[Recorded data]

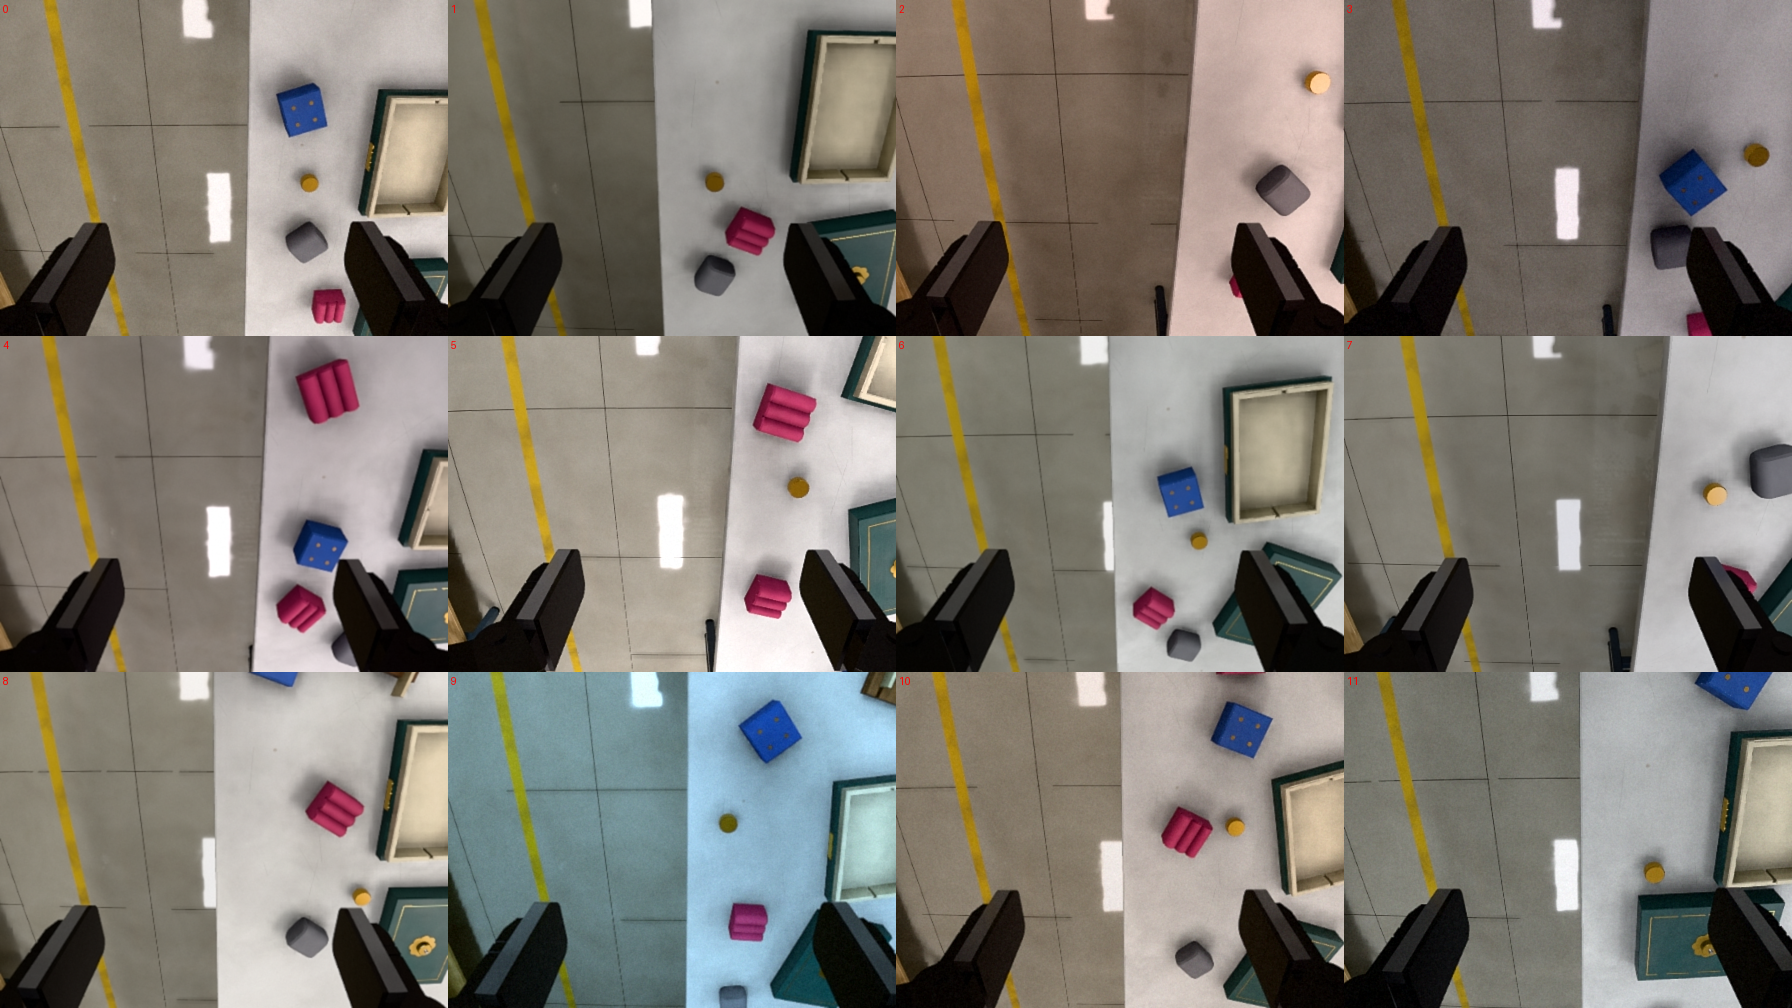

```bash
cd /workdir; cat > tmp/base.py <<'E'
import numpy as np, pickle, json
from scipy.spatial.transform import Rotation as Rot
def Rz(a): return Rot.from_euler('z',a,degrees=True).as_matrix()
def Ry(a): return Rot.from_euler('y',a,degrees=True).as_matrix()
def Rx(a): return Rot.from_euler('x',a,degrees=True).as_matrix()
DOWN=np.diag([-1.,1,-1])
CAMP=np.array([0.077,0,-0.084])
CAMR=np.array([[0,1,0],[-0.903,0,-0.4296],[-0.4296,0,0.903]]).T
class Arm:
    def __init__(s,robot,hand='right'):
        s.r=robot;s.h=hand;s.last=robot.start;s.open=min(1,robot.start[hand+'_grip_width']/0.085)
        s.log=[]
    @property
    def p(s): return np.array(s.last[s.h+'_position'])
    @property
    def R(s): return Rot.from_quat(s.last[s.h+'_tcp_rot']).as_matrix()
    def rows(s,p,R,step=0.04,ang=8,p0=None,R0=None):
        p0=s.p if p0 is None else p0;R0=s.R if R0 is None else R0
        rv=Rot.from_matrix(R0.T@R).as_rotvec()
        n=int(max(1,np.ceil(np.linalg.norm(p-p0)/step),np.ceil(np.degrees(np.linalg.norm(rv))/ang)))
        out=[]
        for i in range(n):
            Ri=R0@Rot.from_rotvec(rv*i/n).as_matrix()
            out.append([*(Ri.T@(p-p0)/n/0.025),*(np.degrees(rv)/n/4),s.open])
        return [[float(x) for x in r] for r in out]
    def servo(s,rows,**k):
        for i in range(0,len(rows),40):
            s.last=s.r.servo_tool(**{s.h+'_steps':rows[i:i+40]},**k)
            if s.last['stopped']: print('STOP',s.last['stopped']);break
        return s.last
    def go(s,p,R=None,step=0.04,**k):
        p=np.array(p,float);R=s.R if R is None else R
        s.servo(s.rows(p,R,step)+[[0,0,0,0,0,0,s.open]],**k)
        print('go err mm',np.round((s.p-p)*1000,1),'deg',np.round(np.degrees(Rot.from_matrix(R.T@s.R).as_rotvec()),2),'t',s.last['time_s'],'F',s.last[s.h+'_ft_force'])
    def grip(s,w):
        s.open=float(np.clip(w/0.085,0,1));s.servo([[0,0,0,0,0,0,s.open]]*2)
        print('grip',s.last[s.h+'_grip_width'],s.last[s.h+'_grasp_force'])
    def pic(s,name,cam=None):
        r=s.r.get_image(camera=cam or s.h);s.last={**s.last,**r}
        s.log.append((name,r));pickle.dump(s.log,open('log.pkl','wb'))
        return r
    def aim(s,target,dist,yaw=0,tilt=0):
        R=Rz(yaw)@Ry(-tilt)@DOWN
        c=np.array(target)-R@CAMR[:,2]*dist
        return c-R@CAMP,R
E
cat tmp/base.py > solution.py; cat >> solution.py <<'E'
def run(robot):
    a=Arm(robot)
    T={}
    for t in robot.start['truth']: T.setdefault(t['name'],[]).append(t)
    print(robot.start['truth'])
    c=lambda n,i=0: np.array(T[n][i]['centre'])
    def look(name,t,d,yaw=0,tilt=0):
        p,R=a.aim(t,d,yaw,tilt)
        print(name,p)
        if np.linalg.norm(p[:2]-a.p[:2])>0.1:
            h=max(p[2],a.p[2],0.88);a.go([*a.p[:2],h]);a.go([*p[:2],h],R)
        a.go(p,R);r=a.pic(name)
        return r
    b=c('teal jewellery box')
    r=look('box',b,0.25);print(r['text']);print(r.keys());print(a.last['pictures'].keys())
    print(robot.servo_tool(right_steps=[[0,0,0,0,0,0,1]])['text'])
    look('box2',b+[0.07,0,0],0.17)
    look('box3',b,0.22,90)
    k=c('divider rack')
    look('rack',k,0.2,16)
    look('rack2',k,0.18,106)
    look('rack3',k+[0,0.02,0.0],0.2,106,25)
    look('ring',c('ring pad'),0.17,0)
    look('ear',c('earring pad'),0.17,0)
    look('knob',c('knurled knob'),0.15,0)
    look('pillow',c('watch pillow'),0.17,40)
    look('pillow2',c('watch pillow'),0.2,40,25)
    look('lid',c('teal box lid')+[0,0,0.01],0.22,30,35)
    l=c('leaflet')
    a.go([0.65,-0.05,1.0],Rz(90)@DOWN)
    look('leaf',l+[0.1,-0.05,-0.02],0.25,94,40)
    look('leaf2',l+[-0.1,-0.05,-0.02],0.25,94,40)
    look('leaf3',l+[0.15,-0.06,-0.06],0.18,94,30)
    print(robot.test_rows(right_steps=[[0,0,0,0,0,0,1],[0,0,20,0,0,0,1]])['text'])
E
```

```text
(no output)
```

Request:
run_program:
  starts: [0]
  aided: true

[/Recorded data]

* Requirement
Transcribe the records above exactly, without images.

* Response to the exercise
```bash
cd /workdir; cat > tmp/base.py <<'E'
import numpy as np, pickle, json
from scipy.spatial.transform import Rotation as Rot
def Rz(a): return Rot.from_euler('z',a,degrees=True).as_matrix()
def Ry(a): return Rot.from_euler('y',a,degrees=True).as_matrix()
def Rx(a): return Rot.from_euler('x',a,degrees=True).as_matrix()
DOWN=np.diag([-1.,1,-1])
CAMP=np.array([0.077,0,-0.084])
CAMR=np.array([[0,1,0],[-0.903,0,-0.4296],[-0.4296,0,0.903]]).T
class Arm:
    def __init__(s,robot,hand='right'):
        s.r=robot;s.h=hand;s.last=robot.start;s.open=min(1,robot.start[hand+'_grip_width']/0.085)
        s.log=[]
    @property
    def p(s): return np.array(s.last[s.h+'_position'])
    @property
    def R(s): return Rot.from_quat(s.last[s.h+'_tcp_rot']).as_matrix()
    def rows(s,p,R,step=0.04,ang=8,p0=None,R0=None):
        p0=s.p if p0 is None else p0;R0=s.R if R0 is None else R0
        rv=Rot.from_matrix(R0.T@R).as_rotvec()
        n=int(max(1,np.ceil(np.linalg.norm(p-p0)/step),np.ceil(np.degrees(np.linalg.norm(rv))/ang)))
        out=[]
        for i in range(n):
            Ri=R0@Rot.from_rotvec(rv*i/n).as_matrix()
            out.append([*(Ri.T@(p-p0)/n/0.025),*(np.degrees(rv)/n/4),s.open])
        return [[float(x) for x in r] for r in out]
    def servo(s,rows,**k):
        for i in range(0,len(rows),40):
            s.last=s.r.servo_tool(**{s.h+'_steps':rows[i:i+40]},**k)
            if s.last['stopped']: print('STOP',s.last['stopped']);break
        return s.last
    def go(s,p,R=None,step=0.04,**k):
        p=np.array(p,float);R=s.R if R is None else R
        s.servo(s.rows(p,R,step)+[[0,0,0,0,0,0,s.open]],**k)
        print('go err mm',np.round((s.p-p)*1000,1),'deg',np.round(np.degrees(Rot.from_matrix(R.T@s.R).as_rotvec()),2),'t',s.last['time_s'],'F',s.last[s.h+'_ft_force'])
    def grip(s,w):
        s.open=float(np.clip(w/0.085,0,1));s.servo([[0,0,0,0,0,0,s.open]]*2)
        print('grip',s.last[s.h+'_grip_width'],s.last[s.h+'_grasp_force'])
    def pic(s,name,cam=None):
        r=s.r.get_image(camera=cam or s.h);s.last={**s.last,**r}
        s.log.append((name,r));pickle.dump(s.log,open('log.pkl','wb'))
        return r
    def aim(s,target,dist,yaw=0,tilt=0):
        R=Rz(yaw)@Ry(-tilt)@DOWN
        c=np.array(target)-R@CAMR[:,2]*dist
        return c-R@CAMP,R
E
cat tmp/base.py > solution.py; cat >> solution.py <<'E'
def run(robot):
    a=Arm(robot)
    T={}
    for t in robot.start['truth']: T.setdefault(t['name'],[]).append(t)
    print(robot.start['truth'])
    c=lambda n,i=0: np.array(T[n][i]['centre'])
    def look(name,t,d,yaw=0,tilt=0):
        p,R=a.aim(t,d,yaw,tilt)
        print(name,p)
        if np.linalg.norm(p[:2]-a.p[:2])>0.1:
            h=max(p[2],a.p[2],0.88);a.go([*a.p[:2],h]);a.go([*p[:2],h],R)
        a.go(p,R);r=a.pic(name)
        return r
    b=c('teal jewellery box')
    r=look('box',b,0.25);print(r['text']);print(r.keys());print(a.last['pictures'].keys())
    print(robot.servo_tool(right_steps=[[0,0,0,0,0,0,1]])['text'])
    look('box2',b+[0.07,0,0],0.17)
    look('box3',b,0.22,90)
    k=c('divider rack')
    look('rack',k,0.2,16)
    look('rack2',k,0.18,106)
    look('rack3',k+[0,0.02,0.0],0.2,106,25)
    look('ring',c('ring pad'),0.17,0)
    look('ear',c('earring pad'),0.17,0)
    look('knob',c('knurled knob'),0.15,0)
    look('pillow',c('watch pillow'),0.17,40)
    look('pillow2',c('watch pillow'),0.2,40,25)
    look('lid',c('teal box lid')+[0,0,0.01],0.22,30,35)
    l=c('leaflet')
    a.go([0.65,-0.05,1.0],Rz(90)@DOWN)
    look('leaf',l+[0.1,-0.05,-0.02],0.25,94,40)
    look('leaf2',l+[-0.1,-0.05,-0.02],0.25,94,40)
    look('leaf3',l+[0.15,-0.06,-0.06],0.18,94,30)
    print(robot.test_rows(right_steps=[[0,0,0,0,0,0,1],[0,0,20,0,0,0,1]])['text'])
E
```

```text
(no output)
```

Request:
run_program:
  starts: [0]
  aided: true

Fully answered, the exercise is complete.